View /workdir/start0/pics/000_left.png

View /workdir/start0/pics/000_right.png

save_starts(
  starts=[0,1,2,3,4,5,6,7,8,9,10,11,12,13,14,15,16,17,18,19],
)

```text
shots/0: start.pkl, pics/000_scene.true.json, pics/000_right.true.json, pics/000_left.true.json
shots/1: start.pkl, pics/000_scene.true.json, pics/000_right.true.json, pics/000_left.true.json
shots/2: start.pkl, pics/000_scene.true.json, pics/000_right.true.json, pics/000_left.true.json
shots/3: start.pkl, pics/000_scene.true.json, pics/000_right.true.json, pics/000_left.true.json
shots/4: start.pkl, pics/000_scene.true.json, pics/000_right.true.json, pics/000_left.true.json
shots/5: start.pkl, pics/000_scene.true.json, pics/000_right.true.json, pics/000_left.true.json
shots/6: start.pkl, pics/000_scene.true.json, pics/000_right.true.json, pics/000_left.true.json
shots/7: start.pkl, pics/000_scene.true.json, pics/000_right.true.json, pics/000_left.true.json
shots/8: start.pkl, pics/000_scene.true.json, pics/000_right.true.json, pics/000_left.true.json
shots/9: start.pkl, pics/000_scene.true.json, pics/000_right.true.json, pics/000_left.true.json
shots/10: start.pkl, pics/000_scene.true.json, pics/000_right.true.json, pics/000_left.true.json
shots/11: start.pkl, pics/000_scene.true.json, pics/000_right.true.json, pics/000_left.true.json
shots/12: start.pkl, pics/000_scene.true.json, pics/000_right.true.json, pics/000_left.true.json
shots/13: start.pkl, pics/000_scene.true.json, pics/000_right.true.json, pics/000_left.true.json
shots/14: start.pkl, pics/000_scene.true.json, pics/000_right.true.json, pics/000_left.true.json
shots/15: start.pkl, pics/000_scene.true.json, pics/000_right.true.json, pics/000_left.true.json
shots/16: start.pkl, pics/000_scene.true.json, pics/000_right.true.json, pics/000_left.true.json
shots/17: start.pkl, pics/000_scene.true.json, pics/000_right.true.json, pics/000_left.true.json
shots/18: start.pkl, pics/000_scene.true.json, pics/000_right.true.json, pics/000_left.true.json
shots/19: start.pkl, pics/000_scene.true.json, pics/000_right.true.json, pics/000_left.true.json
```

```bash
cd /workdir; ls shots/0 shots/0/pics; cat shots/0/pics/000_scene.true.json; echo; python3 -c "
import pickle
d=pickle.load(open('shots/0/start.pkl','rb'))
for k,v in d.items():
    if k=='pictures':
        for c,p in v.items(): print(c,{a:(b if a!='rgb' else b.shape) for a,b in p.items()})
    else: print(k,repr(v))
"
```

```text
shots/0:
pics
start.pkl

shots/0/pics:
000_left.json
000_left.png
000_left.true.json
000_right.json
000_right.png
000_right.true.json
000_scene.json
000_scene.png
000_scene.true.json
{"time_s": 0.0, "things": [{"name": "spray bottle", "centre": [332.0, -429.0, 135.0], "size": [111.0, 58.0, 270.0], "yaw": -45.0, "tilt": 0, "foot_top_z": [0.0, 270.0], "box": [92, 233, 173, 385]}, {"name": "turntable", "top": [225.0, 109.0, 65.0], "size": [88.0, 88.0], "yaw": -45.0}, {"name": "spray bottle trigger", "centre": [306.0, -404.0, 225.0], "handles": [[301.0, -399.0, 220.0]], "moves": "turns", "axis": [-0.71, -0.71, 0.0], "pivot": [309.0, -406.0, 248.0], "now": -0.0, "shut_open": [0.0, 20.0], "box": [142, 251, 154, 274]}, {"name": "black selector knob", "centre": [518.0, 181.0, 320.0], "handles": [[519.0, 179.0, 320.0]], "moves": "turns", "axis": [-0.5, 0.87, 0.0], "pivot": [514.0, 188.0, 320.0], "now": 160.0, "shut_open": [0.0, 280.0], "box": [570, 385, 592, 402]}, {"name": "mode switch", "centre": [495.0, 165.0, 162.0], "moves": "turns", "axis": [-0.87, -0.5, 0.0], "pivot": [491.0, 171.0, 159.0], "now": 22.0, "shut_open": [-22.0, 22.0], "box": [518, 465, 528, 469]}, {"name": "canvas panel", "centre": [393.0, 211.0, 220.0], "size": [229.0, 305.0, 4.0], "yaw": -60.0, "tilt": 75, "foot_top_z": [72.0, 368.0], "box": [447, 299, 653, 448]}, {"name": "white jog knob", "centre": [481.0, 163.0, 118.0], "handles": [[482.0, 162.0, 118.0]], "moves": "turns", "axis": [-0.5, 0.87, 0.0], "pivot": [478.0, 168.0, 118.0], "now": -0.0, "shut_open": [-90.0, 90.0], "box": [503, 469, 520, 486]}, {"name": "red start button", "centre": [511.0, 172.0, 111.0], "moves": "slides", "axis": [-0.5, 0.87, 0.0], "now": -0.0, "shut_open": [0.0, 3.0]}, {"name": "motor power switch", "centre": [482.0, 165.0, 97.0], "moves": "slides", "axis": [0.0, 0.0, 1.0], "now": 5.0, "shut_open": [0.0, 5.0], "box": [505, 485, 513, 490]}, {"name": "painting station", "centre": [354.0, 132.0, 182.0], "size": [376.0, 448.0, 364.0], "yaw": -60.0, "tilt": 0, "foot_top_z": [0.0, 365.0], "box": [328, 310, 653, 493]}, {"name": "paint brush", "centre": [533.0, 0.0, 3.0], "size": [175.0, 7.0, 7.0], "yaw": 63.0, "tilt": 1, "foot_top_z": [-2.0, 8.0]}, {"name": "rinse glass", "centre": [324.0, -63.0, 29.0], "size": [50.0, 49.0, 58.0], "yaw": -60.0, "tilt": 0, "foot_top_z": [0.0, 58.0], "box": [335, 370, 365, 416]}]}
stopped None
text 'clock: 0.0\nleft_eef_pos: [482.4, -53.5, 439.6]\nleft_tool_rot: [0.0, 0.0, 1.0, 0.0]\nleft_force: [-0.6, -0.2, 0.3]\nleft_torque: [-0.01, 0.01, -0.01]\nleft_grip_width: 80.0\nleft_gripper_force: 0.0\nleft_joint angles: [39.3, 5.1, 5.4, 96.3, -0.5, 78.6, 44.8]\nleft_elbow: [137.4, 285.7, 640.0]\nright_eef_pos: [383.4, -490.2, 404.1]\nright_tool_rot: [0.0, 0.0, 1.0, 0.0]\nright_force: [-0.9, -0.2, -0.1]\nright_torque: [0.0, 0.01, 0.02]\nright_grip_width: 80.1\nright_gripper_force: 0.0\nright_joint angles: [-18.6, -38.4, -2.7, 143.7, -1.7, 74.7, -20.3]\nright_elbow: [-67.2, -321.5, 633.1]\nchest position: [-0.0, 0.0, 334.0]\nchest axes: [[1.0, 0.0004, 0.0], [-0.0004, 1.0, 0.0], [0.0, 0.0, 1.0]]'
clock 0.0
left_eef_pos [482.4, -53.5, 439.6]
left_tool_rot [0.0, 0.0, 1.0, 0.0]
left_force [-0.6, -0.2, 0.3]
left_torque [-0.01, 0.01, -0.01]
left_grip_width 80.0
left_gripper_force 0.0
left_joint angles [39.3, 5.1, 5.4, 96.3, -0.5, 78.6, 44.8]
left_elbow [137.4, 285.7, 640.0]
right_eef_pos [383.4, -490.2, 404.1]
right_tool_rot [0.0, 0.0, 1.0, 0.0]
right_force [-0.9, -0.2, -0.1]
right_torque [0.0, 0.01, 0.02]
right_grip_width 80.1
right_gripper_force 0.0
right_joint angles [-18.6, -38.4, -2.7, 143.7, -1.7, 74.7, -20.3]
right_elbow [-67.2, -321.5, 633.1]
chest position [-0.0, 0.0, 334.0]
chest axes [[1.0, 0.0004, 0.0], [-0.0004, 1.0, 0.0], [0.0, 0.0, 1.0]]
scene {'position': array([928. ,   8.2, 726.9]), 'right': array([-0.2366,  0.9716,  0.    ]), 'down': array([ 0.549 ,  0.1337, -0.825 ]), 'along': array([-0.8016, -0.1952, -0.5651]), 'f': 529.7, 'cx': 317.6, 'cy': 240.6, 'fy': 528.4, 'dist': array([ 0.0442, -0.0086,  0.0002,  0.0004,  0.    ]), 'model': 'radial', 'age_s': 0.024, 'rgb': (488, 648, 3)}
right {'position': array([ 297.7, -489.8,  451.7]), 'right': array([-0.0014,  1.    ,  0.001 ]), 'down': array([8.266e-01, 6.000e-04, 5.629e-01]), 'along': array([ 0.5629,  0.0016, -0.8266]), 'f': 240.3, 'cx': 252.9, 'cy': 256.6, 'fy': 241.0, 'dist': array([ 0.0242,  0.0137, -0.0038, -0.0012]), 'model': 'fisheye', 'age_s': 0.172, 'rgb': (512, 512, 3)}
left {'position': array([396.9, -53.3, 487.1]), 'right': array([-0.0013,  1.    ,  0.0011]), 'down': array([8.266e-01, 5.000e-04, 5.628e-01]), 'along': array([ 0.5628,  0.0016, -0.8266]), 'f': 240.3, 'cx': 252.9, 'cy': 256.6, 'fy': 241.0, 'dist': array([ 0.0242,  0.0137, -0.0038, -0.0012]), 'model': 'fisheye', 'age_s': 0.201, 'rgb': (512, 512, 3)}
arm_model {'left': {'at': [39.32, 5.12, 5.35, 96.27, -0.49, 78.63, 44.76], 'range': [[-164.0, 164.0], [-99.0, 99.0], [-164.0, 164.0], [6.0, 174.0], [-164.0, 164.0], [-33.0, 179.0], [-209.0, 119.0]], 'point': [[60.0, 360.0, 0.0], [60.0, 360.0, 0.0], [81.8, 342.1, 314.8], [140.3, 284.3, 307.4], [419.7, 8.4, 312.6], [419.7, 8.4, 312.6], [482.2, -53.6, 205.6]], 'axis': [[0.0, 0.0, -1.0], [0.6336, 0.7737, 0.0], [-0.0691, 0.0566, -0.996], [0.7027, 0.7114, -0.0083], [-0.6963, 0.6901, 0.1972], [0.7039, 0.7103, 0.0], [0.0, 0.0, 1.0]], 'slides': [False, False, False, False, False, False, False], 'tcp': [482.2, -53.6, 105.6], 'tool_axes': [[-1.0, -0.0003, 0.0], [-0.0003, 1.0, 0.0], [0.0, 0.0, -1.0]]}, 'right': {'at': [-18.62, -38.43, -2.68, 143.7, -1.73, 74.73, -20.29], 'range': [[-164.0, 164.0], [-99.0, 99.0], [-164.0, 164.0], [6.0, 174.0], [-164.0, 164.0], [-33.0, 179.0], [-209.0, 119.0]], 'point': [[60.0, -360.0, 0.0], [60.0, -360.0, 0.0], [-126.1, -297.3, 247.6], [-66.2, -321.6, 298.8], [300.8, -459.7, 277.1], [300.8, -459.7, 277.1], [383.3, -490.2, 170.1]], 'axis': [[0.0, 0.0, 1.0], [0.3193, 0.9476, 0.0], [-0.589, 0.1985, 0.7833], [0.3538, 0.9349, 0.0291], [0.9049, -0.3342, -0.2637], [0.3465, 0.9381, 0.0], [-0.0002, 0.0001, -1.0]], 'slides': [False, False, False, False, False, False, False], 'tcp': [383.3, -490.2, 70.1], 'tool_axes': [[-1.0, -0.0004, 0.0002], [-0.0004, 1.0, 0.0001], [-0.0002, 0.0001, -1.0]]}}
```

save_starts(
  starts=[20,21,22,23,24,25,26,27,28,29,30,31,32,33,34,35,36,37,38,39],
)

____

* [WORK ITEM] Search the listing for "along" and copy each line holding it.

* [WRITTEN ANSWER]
scene {'position': array([928. ,   8.2, 726.9]), 'right': array([-0.2366,  0.9716,  0.    ]), 'down': array([ 0.549 ,  0.1337, -0.825 ]), 'along': array([-0.8016, -0.1952, -0.5651]), 'f': 529.7, 'cx': 317.6, 'cy': 240.6, 'fy': 528.4, 'dist': array([ 0.0442, -0.0086,  0.0002,  0.0004,  0.    ]), 'model': 'radial', 'age_s': 0.024, 'rgb': (488, 648, 3)}
right {'position': array([ 297.7, -489.8,  451.7]), 'right': array([-0.0014,  1.    ,  0.001 ]), 'down': array([8.266e-01, 6.000e-04, 5.629e-01]), 'along': array([ 0.5629,  0.0016, -0.8266]), 'f': 240.3, 'cx': 252.9, 'cy': 256.6, 'fy': 241.0, 'dist': array([ 0.0242,  0.0137, -0.0038, -0.0012]), 'model': 'fisheye', 'age_s': 0.172, 'rgb': (512, 512, 3)}
left {'position': array([396.9, -53.3, 487.1]), 'right': array([-0.0013,  1.    ,  0.0011]), 'down': array([8.266e-01, 5.000e-04, 5.628e-01]), 'along': array([ 0.5628,  0.0016, -0.8266]), 'f': 240.3, 'cx': 252.9, 'cy': 256.6, 'fy': 241.0, 'dist': array([ 0.0242,  0.0137, -0.0038, -0.0012]), 'model': 'fisheye', 'age_s': 0.201, 'rgb': (512, 512, 3)}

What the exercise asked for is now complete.